Two separate but interconnected processes underlie teenage bravado. Firstly, the last wave of neurodevelopment, myelination, has yet to be completed. Myelination is the process of strengthening useful connections between neurons and omitting what is no longer needed.

By adolescence, most of the brain has been myelinated except for the frontal lobe, the center of “executive functioning” where planning, sequencing of activities and prioritizing long-range goals take place. Biologically, the long-range planning part of the brain is simply slower, less ‘hard-wired’ than the here-and-now information-processing parts of the brain.

Secondly, in part due to the slower inputs from the frontal lobe, thrills and rewards are just more thrilling and rewarding to teenagers. The reward center serves to motivate us by producing a small but powerful response to food, sex, and novel situations. Teenagers just get a whooping dose of this.
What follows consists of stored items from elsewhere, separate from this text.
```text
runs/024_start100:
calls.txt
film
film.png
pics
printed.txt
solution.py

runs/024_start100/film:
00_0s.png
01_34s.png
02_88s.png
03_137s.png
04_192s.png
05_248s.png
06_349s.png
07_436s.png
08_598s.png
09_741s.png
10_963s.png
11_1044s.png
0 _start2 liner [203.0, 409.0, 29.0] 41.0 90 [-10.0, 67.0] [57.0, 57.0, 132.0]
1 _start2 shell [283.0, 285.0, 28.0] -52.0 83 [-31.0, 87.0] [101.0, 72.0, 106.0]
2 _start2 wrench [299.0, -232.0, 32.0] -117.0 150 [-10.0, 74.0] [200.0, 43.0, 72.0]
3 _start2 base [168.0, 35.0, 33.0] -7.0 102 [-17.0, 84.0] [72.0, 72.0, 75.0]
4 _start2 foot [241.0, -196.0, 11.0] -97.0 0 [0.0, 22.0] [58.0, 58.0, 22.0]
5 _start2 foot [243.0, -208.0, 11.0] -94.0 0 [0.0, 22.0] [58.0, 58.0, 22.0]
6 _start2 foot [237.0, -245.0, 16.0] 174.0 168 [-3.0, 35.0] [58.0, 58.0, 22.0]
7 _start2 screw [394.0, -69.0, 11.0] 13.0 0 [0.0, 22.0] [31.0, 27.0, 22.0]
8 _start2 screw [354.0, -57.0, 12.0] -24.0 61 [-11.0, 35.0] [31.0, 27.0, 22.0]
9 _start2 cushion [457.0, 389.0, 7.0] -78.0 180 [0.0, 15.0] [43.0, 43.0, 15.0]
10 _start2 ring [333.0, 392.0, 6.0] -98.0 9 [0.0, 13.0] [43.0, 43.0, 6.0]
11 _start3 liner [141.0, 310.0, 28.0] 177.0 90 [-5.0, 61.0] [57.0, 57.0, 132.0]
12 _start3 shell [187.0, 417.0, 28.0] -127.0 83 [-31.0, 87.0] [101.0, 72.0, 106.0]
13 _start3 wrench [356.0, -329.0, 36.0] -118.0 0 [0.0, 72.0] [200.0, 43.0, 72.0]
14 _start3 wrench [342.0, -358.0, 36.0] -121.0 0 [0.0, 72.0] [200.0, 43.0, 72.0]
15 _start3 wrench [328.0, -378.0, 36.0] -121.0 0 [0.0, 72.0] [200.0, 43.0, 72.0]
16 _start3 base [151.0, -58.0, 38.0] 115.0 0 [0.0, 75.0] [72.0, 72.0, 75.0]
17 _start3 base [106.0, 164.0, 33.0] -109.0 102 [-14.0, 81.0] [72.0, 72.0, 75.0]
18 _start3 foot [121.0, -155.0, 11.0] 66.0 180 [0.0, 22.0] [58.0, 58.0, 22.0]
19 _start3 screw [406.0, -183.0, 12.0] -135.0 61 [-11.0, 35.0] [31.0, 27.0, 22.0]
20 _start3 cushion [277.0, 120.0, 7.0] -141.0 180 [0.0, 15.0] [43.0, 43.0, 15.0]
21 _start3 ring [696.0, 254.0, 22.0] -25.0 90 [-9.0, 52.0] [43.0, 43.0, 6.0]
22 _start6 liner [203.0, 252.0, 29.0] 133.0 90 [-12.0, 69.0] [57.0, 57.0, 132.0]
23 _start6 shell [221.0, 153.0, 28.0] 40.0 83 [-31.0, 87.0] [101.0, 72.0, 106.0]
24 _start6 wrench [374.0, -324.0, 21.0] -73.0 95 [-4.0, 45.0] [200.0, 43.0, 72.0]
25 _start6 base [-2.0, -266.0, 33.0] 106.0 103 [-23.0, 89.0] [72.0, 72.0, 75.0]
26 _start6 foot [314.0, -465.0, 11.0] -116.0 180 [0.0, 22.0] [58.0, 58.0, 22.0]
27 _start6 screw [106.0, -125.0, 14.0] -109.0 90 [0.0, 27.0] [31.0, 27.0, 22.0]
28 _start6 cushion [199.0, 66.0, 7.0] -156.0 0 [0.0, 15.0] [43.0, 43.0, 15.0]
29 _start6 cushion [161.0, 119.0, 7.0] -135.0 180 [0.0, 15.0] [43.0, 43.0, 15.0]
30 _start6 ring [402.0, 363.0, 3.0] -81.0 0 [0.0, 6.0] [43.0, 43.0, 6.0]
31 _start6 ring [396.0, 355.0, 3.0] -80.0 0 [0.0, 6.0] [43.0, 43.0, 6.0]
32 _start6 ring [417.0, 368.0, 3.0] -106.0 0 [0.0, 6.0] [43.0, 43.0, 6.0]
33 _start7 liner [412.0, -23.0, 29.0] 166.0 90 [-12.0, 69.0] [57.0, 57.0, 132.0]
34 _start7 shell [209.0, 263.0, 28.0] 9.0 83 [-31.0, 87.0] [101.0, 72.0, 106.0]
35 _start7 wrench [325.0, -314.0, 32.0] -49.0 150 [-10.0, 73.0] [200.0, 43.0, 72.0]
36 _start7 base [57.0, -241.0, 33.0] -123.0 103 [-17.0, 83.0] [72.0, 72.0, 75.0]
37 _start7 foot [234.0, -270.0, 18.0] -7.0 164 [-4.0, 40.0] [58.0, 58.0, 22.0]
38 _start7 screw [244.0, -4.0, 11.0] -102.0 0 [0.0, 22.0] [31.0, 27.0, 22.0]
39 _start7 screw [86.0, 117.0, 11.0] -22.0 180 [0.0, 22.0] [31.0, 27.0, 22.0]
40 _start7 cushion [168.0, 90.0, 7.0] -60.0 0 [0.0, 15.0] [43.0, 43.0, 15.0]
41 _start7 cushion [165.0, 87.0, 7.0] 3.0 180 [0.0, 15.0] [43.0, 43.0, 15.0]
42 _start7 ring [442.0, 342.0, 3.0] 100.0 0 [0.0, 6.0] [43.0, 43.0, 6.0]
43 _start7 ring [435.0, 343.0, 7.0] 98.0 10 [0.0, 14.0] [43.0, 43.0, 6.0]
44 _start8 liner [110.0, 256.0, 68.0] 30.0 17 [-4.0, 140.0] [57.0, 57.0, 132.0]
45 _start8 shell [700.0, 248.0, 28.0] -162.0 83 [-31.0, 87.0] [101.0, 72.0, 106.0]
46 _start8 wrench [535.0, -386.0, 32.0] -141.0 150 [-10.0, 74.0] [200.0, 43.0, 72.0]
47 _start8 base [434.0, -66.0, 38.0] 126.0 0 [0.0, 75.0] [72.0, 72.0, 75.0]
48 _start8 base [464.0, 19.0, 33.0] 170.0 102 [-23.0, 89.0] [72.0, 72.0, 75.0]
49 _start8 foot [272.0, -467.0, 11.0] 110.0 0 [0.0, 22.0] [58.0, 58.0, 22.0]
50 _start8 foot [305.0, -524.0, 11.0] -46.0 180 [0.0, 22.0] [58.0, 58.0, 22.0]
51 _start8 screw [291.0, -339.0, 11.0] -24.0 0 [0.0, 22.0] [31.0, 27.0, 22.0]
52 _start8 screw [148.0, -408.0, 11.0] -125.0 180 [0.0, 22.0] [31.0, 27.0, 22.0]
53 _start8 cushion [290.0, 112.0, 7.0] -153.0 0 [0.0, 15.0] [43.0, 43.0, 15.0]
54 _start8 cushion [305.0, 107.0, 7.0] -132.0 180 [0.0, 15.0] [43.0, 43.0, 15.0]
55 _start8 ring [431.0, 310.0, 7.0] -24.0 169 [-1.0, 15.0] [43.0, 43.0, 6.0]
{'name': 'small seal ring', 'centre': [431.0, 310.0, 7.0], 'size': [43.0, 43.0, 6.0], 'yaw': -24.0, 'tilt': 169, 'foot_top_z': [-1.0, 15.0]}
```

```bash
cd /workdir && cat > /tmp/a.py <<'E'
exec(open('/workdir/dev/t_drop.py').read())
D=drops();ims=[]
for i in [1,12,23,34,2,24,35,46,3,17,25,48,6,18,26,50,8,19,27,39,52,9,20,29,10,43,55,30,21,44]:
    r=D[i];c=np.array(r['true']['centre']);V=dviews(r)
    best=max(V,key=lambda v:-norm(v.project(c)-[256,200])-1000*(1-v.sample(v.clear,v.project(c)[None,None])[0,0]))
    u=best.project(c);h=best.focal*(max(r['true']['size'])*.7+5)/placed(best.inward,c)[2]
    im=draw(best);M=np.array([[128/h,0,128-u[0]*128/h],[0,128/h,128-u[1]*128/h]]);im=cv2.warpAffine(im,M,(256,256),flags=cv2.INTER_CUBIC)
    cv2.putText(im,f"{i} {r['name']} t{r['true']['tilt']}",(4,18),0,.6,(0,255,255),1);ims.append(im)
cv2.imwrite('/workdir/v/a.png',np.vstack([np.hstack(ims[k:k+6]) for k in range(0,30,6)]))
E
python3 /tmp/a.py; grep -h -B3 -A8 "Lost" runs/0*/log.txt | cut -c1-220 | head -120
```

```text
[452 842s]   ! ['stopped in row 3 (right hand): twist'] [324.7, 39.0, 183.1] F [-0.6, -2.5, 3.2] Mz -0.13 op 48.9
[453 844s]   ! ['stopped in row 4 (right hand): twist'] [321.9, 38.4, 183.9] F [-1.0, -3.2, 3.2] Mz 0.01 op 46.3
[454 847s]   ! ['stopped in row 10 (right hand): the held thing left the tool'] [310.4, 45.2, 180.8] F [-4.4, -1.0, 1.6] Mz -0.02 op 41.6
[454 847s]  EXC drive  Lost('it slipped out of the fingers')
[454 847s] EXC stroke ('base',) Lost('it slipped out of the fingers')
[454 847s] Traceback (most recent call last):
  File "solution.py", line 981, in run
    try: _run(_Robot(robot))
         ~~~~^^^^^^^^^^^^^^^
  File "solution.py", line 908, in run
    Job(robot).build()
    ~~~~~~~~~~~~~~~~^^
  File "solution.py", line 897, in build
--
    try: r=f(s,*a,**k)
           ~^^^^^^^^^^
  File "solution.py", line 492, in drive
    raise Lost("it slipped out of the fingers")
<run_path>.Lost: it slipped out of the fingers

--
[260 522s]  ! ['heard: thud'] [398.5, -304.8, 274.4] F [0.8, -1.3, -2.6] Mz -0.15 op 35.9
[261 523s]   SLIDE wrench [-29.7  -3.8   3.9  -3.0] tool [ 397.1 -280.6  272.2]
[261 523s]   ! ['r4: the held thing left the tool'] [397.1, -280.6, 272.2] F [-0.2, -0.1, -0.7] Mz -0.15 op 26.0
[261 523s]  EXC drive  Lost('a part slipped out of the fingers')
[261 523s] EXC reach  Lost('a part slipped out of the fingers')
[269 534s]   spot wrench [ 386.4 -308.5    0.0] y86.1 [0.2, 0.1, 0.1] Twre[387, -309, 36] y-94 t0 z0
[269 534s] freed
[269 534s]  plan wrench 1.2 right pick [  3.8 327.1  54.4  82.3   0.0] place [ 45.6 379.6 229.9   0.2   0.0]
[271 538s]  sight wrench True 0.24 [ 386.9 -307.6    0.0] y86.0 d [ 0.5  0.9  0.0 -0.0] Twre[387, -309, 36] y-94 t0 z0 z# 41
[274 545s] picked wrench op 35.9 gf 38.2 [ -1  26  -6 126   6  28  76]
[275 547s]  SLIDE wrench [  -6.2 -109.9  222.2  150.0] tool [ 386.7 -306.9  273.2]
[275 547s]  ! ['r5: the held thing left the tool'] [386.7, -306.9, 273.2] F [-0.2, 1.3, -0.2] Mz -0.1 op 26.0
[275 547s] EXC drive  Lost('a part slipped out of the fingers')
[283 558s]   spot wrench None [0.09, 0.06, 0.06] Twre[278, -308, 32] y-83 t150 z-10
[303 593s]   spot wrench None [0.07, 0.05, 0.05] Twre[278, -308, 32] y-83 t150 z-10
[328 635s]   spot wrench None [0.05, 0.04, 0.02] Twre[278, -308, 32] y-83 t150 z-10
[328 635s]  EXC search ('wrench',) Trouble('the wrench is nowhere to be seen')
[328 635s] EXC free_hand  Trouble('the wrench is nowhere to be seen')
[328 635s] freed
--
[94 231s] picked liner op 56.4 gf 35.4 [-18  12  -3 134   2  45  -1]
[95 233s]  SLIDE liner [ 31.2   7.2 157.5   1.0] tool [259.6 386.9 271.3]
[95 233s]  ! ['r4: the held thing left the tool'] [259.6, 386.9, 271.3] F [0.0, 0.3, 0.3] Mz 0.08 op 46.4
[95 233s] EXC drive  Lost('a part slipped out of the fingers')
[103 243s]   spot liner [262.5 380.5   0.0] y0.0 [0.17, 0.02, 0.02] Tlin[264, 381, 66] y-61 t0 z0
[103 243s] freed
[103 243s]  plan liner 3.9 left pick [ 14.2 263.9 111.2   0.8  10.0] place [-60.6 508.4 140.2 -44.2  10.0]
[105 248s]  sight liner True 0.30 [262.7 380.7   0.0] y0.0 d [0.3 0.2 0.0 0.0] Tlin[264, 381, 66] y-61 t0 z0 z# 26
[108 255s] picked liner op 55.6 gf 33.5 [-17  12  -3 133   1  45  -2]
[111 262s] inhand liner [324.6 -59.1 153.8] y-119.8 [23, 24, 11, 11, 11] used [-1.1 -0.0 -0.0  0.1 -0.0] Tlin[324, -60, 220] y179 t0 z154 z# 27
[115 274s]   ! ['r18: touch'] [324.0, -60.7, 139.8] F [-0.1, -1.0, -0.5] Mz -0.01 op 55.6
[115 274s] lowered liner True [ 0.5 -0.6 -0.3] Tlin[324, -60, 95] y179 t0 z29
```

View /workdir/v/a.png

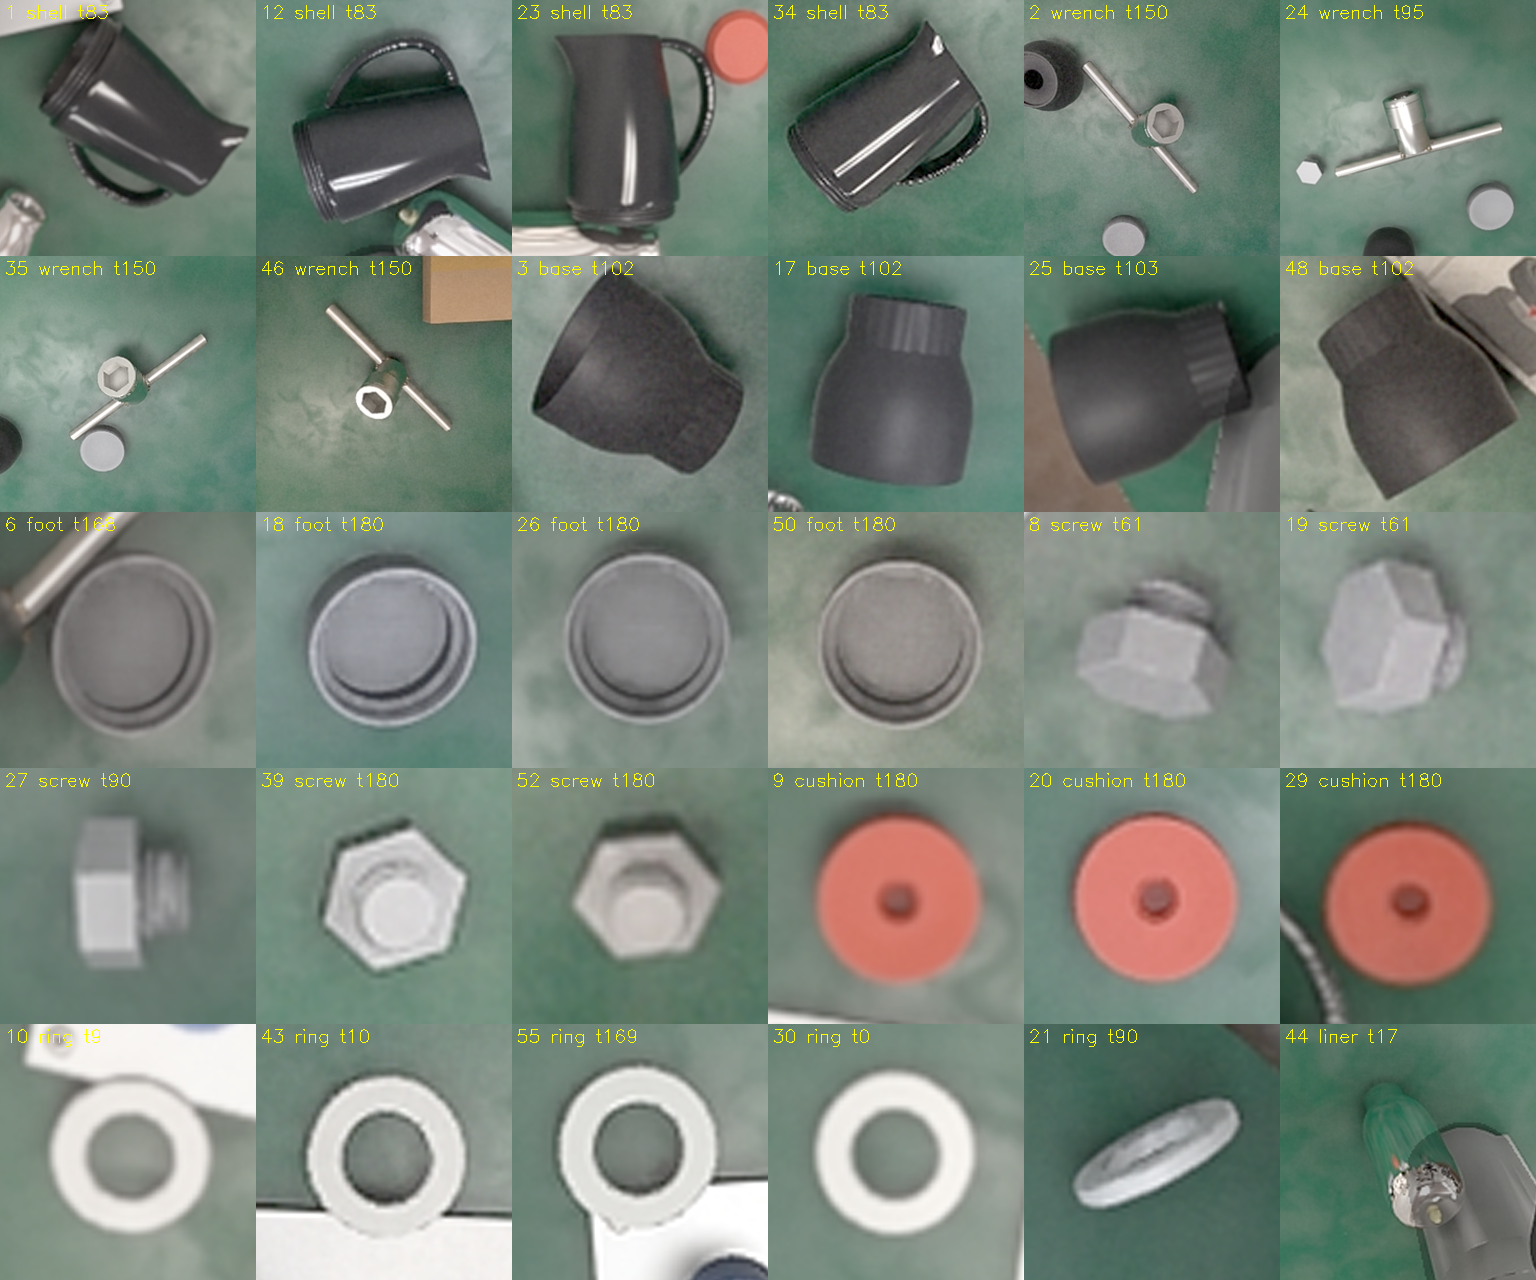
In part due to the slower inputs from the frontal lobe, adolescents perceive short-term rewards as more rewarding than adults, and even small rewards are experienced as larger, better, more engrossing than they do to adults. Jokes are funnier, experiences are often, repeatedly ‘the best,’ everything is more urgent and more intense. Everything is worth doing because it feels so good, so right. The brakes, or the ability to contextualize certain pleasures and to appraise the relevant risks, are simply not hard-wired yet.